15:37-41 Lembranças das leis de Deus Em seguida, Deus instrui os israelitas a colocar borlas em suas vestes como lembrança visível de que são o povo de Deus, e, como tal, têm o dever de obedecer aos mandamentos divinos dados por intermédio de Moisés (15:37-38). A cor azul do cordão também era um símbolo importante. Uma vez que a tintura azul era extremamente cara, essa cor era associada à realeza e ao caráter de Deus como Rei. Um pano azul era colocado sobre a arca da aliança, quando esta era carregada à frente do povo em sua jornada (Nm 4:6), e o azul estava presente entre as cores da cortina que fechava a entrada da tenda da congregação e do véu que separava o Santo dos Santos dentro da tenda (Êx 26:31,36). Assim, ao usarem os cordões azuis, os israelitas seriam lembrados de obedecer e ser consagrados a Deus porque ele é o Senhor (15:41).

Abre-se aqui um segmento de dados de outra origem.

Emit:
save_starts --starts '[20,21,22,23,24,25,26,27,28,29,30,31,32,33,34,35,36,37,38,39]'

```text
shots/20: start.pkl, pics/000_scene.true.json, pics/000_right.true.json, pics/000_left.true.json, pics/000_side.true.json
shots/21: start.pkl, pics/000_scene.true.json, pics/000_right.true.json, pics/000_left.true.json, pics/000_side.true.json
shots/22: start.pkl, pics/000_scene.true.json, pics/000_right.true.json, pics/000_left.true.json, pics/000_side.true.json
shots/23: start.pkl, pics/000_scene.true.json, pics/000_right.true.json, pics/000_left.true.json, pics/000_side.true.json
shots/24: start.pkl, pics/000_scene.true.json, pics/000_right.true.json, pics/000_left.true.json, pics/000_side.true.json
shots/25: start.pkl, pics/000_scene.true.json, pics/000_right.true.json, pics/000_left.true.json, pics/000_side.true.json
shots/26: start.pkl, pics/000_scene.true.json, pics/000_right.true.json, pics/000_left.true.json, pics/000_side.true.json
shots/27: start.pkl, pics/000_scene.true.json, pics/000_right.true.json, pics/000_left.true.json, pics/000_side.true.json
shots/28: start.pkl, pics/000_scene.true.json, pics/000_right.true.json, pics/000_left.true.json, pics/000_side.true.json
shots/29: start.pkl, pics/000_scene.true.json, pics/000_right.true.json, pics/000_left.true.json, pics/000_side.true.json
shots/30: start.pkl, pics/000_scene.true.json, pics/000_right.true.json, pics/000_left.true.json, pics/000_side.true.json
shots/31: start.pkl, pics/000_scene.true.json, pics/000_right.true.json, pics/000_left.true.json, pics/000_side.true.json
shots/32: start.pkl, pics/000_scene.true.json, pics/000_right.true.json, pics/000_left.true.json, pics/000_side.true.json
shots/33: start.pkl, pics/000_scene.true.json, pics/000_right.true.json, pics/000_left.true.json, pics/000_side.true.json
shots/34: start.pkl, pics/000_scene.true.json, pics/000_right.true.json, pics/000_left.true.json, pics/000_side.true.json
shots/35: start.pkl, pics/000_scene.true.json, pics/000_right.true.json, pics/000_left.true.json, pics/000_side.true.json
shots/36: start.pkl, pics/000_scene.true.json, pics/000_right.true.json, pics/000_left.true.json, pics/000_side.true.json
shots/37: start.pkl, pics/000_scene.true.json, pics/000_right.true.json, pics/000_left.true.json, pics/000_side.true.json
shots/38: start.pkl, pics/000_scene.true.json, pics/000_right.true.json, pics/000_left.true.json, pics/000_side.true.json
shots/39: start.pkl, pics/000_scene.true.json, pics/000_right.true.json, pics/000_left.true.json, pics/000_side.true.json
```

Até hoje, os judeus ortodoxos usam xales de oração com franjas e com um fio colorido em obediência a essa instrução em Números (cf. tb. Dt 22:12). Os cristãos também se valem do simbolismo das cores. Em algumas igrejas tradicionais, o azul e o roxo são usados durante o tempo do Advento para lembrar os fiéis da vinda de Cristo, o Rei. Muitos cristãos adotam símbolos de identificação. Alguns usam uma cruz vazia, outros preferem pulseiras com dizeres gravados, como “0 que Jesus faria?”. Além de identificá-los como cristãos, esses símbolos também os lembram de sua responsabilidade de obedecer a Deus e preservar sua reputação a todo tempo. No entanto, quem escolhe usar tais símbolos deve lembrar que não são amuletos protetores, mas apenas lembranças do relacionamento que o cristão deve ter com seu Deus.